Se c'è un animale che riesce a incutere timore solo dal nome questo è indubbiamente lo squalo. E la colpa, lo sottolineiamo, non è assolutamente la sua. Molto del terrore irrazionale scaturito da questi pesci, dei quali ne esistono tra le 400 e le 500 specie (la maggior parte delle quali totalmente innocue), è infatti legato a prodotti di intrattenimento e alla narrazione distorta propinata dai media, che spesso li dipingono come nemici pubblici numero uno e mangiatori di uomini. “Spielberg, con il suo film, ha fatto un danno incredibile all’immagine degli squali”, ha dichiarato a Fanpage.it il professor Fabrizio Serena del Consiglio Nazionale delle Ricerche (CNR) di Mazara del Vallo e tra i massimi esperti di squali. Il riferimento è al bockbuster "Jaws" del 1975, Lo Squalo in Italia, nel quale il protagonista indiscusso è un grande squalo bianco (Carcharodon carcharias) che fa strage di ignari bagnanti attorno all'isola immaginaria di Amity (scegliere un luogo reale avrebbe infatti provocato un danno immenso al turismo).
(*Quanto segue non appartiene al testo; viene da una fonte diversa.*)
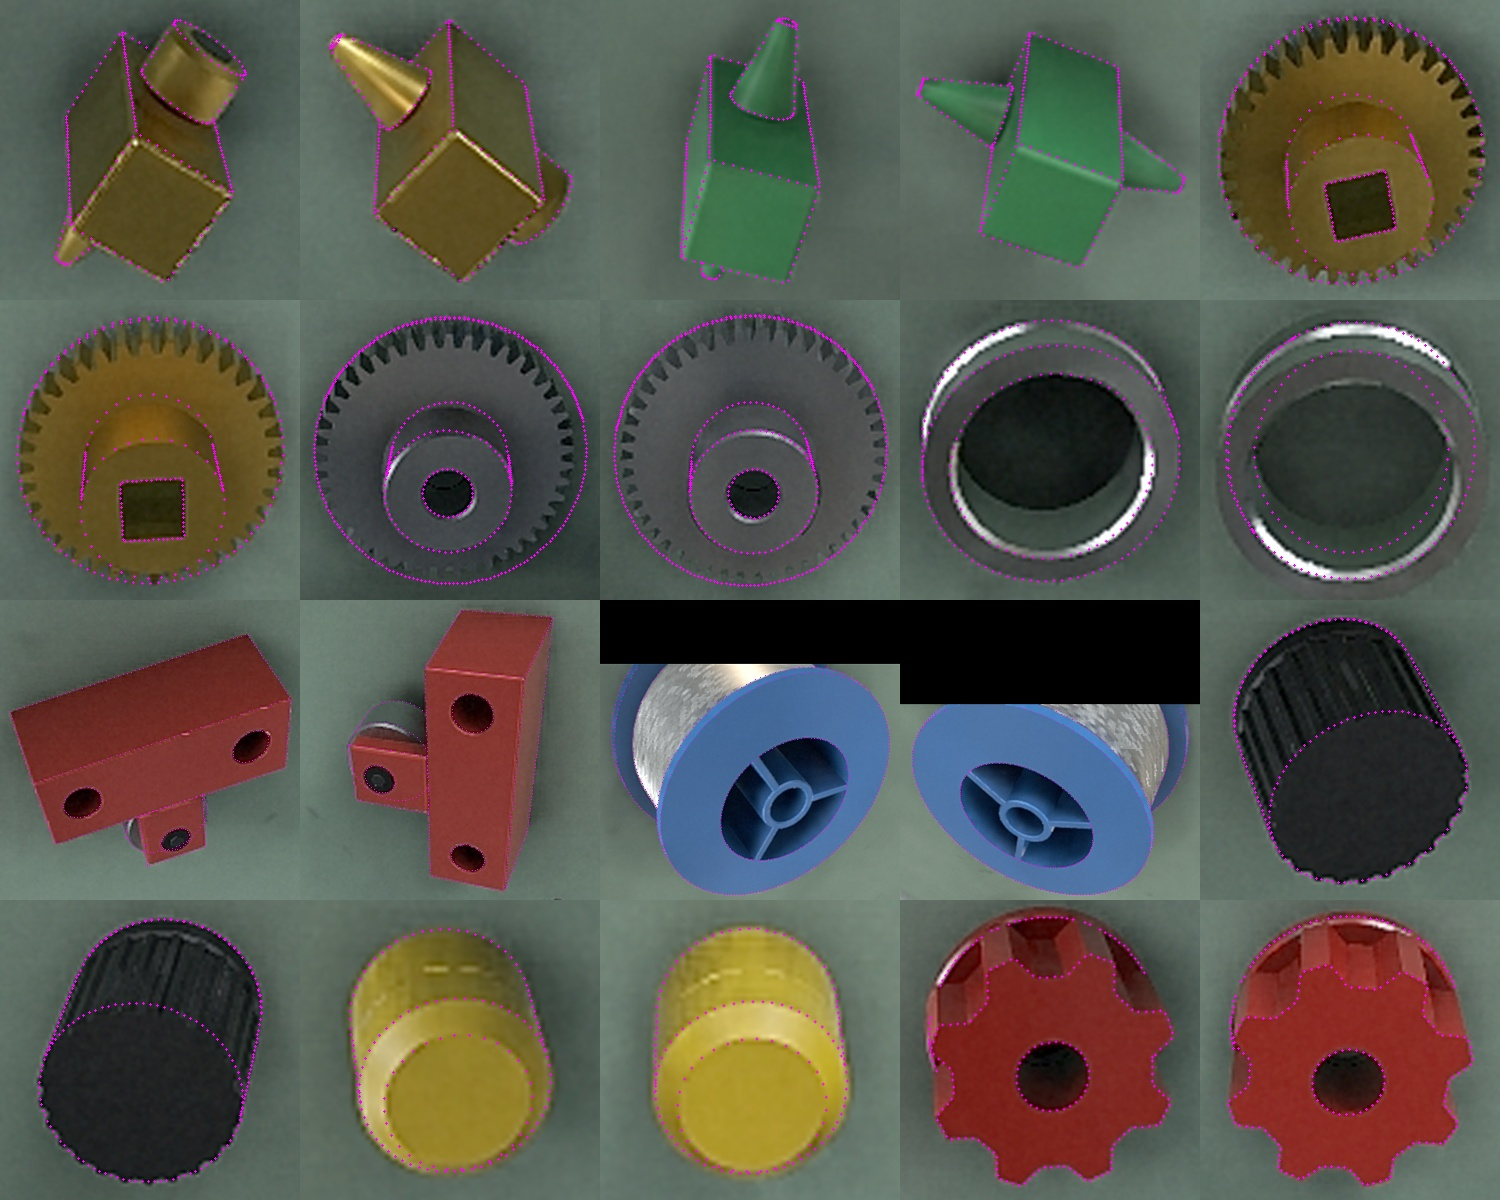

Ma gli squali, compreso il meraviglioso carcarodonte, non sono assolutamente predatori di esseri umani. Anzi, molto probabilmente ci detestano proprio come “pietanza” e spesso gli attacchi si limitano ad assaggi per errori di identificazione, che servono a far capire all'animale con cosa ha a che fare. Nei luoghi esotici a essere colpiti sono soprattutto i surfisti, perché, quando sono sdraiati sulla tavola con braccia e gambe aperte, dal basso ricordano la silhouette delle foche; quelle sì prede reali per i selaci più voraci.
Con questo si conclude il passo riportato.